В поисках утраченного смысла | страница 112



Умозрительное поначалу, сопоставление этих двух установок к концу, в завершающем разговоре Канориса и Анри, прямо касается самого болезненного эпизода во всем, что случилось на школьном чердаке: ведь от последнего выбора зависит и до поры до времени отсроченный, подвешенный в воздухе, но необходимый ответ на мучительный вопрос – во имя чего же принесен был в жертву мальчик? Предпочти теперь Анри смерть, он собственноручно скрепит себе приговор: да, дело для него менее важно, чем он сам, да, он задушил не ради тех шестидесяти, а ради себя, чтобы не потерять надежды на достойный восхищения, торжествующий финал. И следовательно – ему нет человеческих оправданий. «Послушай, Анри, – высказывает Канорис последнее и едва ли не самое психологически веское соображение, – если ты умрешь сегодня, черта подведена: значит, ты убил из гордыни. Если же ты останешься жить… тогда ничего не потеряно: о каждом из твоих поступков будут судить по всей твоей жизни». Получается, что и личное-то «спасение» по-настоящему тоже в скромности, в возврате вопреки всему в ряды сражающихся. Лишь работа на благо других может, согласно Канорису, послужить в какой-то степени оправданием и смерти мальчика, и тех, кто решился на предупредительную казнь.

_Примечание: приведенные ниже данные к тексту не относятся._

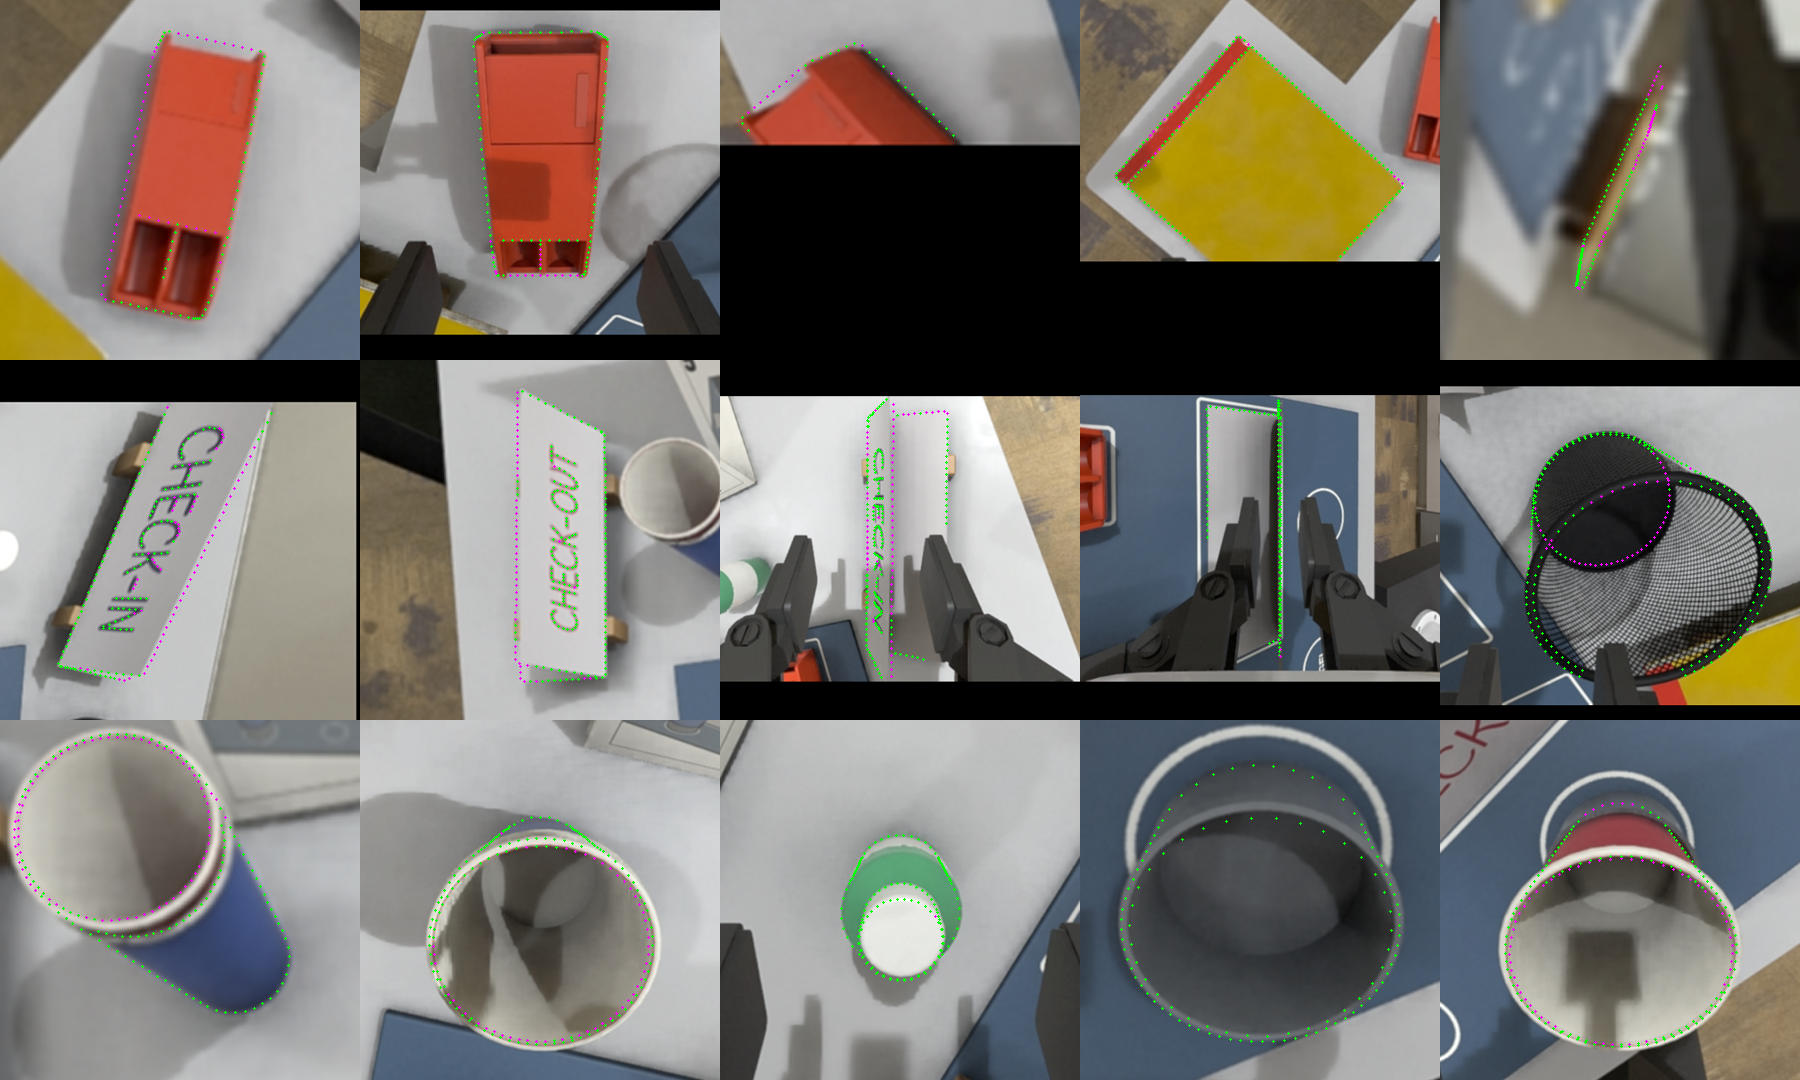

Но согласия Анри мало, последнее слово принадлежит Люси, а с ней все обстоит значительно сложнее. Ha ее женскую долю выпали испытания, не сравнимые даже с муками остальных. Во время пыток она изнасилована, с ее молчаливого согласия уничтожен любимый младший брат. К тому же она натура скорее интуитивная, труднее поддающаяся уговорам, чем Анри, во всем отыскивающий логику и поступающий согласно рассудку. Потрясения предыдущего дня внушили ей такое отвращение к своему опозоренному телу и поруганной чести, настолько выжали, опустошили душу этой женщины, сначала как раз выделявшейся среди товарищей своей привязанностью к воспоминаниям о чистых и радостных минутах прошлого, что она теперь наглухо замурована в желании исчезнуть с лица земли. Она поставила крест на всем, кроме исступленной мечты унизить перед расстрелом насильников, заставив их признать торжество ее несломленного и потому оставшегося незапятнанным духа. Отныне никакие увещевания, никакие доводы на нее не действуют. И тут Сартр находит блистательный ход, как бы передоверив слово самой жизни. За окном падают редкие предгрозовые капли, и вдруг на землю обрушивается ливень – летний, щедрый, несущий свежесть, все омывающий и врачующий. Дождь развеивает кошмарные чары, поработившие изнемогший разум Люси, возвращает ей способность плакать и улыбаться, волю воскреснуть и жить наперекор страданию, наперекор манящему самозабвению в смерти. Стихийный порыв побуждает ее сказать робкое «да», стряхнуть оцепенение и заново родиться для надежды, омраченной, но все-таки надежды. И свидетельствует, что она и прежде не была безвозвратно по ту сторону от жизни, что пустыня небытия не поглотила ее сердца.